A Cross-site request forgery vulnerability exists in ipa/session/login_password in all supported versions of IPA. This flaw allows an attacker to trick the user into submitting a request that could perform actions as the user, resulting in a loss of confidentiality and system integrity. During community penetration testing it was found that for certain HTTP end-points FreeIPA does not ensure CSRF protection. Due to implementation details one cannot use this flaw for reflection of a cookie representing already logged-in user. An attacker would always have to go through a new authentication attempt.
This vulnerability carries a MEDIUM severity rating with a CVSS v3.1 score of 6.5, indicating it can be exploited remotely over the network with relatively low complexity though user interaction is required and does not require pre-existing privileges . The vulnerability impacts integrity (unauthorized modifications), for affected systems. Impacting 21 products from freeipa, from fedoraproject, from redhat and 18 others, organizations running these solutions should prioritize assessment and patching.
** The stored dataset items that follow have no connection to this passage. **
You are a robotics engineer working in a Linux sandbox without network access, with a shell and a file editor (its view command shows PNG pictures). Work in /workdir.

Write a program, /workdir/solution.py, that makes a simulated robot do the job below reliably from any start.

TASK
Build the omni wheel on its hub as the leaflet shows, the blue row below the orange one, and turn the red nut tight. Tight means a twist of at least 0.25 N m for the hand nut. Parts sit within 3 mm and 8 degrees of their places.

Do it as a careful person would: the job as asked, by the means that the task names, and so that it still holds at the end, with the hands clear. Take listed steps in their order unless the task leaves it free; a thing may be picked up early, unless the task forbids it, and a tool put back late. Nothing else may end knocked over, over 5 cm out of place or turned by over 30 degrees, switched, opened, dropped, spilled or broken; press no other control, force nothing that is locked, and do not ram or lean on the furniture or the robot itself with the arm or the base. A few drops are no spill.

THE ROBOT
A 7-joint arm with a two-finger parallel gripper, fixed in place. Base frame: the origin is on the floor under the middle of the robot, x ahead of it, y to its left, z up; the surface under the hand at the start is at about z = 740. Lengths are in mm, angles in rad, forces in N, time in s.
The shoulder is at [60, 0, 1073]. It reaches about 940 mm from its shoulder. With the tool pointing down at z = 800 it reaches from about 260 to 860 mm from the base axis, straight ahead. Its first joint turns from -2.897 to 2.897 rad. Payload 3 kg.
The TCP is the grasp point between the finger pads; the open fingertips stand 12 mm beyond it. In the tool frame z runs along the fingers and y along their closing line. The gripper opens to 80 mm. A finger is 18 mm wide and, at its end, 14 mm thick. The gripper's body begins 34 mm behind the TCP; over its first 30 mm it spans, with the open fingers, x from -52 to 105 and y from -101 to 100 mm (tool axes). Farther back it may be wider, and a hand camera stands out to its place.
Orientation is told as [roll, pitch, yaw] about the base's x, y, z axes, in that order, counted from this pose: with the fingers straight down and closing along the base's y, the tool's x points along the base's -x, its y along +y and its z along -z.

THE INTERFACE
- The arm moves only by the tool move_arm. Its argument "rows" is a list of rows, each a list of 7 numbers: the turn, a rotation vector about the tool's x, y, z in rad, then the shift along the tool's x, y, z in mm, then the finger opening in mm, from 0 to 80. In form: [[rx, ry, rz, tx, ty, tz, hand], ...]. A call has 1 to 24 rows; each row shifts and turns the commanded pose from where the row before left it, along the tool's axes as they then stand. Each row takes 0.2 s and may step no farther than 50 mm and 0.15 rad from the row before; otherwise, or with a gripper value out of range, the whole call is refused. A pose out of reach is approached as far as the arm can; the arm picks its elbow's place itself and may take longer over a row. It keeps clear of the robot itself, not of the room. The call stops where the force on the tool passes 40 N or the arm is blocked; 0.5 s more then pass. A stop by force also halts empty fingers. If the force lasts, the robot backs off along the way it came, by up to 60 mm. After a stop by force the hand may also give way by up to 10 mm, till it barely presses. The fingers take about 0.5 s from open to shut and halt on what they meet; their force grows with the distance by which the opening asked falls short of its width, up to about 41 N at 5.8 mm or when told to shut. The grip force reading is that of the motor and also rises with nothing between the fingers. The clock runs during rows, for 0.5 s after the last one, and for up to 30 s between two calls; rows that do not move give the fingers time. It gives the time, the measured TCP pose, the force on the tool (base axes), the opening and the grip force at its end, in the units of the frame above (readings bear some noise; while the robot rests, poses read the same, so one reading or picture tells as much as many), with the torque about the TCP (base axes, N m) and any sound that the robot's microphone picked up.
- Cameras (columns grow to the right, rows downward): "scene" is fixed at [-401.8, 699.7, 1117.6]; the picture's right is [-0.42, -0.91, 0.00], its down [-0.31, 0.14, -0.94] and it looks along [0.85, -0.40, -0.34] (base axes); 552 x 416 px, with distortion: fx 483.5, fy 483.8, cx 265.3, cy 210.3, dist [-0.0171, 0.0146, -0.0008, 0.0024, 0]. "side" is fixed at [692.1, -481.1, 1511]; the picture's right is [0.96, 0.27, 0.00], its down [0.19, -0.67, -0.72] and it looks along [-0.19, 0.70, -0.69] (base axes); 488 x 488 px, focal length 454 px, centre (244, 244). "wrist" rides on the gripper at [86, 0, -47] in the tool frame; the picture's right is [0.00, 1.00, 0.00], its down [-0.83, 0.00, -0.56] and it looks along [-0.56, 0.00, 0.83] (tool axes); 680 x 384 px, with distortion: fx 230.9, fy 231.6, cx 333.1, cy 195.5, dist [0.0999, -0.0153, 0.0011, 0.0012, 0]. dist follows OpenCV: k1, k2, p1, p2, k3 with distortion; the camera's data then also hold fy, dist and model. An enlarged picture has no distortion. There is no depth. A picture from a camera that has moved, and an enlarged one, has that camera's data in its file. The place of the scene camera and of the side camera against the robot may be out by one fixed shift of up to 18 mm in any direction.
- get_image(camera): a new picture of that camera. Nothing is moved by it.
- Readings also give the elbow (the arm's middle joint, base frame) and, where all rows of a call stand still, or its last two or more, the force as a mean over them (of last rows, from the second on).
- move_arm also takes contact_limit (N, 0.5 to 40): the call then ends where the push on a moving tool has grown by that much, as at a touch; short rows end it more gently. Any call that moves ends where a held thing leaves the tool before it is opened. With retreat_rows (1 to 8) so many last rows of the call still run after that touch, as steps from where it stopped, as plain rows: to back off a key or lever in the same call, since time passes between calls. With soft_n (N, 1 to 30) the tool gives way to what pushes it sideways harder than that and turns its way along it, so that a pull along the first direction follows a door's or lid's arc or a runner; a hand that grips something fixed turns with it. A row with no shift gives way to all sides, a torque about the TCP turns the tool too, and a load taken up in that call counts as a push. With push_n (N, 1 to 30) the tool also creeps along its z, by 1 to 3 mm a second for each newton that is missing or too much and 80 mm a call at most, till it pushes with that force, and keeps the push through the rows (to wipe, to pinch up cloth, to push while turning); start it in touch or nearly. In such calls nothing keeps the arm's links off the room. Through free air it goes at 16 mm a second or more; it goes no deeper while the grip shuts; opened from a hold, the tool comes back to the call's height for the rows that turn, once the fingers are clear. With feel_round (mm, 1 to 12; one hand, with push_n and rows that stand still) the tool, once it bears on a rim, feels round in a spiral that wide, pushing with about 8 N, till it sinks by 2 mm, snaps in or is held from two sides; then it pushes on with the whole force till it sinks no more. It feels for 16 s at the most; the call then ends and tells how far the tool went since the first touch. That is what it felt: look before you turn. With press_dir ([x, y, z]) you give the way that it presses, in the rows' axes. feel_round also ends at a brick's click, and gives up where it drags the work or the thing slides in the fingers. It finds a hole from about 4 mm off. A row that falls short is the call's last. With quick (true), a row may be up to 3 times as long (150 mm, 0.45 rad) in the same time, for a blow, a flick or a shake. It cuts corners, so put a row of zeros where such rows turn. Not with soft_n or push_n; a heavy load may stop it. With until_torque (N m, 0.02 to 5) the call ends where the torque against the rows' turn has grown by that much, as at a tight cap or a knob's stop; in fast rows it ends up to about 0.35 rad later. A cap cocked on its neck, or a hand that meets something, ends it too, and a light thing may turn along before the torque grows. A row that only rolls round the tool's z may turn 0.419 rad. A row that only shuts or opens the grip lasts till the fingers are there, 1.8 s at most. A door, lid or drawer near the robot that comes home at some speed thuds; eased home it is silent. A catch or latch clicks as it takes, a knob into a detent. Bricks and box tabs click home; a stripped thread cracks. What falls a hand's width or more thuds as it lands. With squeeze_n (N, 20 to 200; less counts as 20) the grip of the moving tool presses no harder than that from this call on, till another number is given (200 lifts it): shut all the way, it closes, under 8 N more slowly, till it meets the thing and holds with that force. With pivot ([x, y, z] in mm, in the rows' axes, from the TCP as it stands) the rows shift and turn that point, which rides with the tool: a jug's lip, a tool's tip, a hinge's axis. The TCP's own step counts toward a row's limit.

Reported in 2024, this vulnerability emerged during an era marked by increased sophistication in supply chain attacks, cloud infrastructure vulnerabilities, and software-as-a-service (SaaS) security challenges. Security practices during this period emphasized zero-trust architectures, container security, and API protection.
2024-01-10T13:15:48.643
2024-11-21T08:41:47.993
Modified
CVSSv3.1: 6.5 (MEDIUM)
SecUtils normalizes and enriches National Vulnerability Database (NVD) records by standardizing vendor and product identifiers, aggregating vulnerability metadata from both NVD and MITRE sources, and providing structured context for security teams. For freeipa's affected products, we extract Common Platform Enumeration (CPE) data, Common Weakness Enumeration (CWE) classifications, CVSS severity metrics, and reference data to enable rapid vulnerability prioritization and asset correlation. This record contains no exploit code, proof-of-concept instructions, or attack methodologies—only defensive intelligence necessary for patch management, risk assessment, and security operations.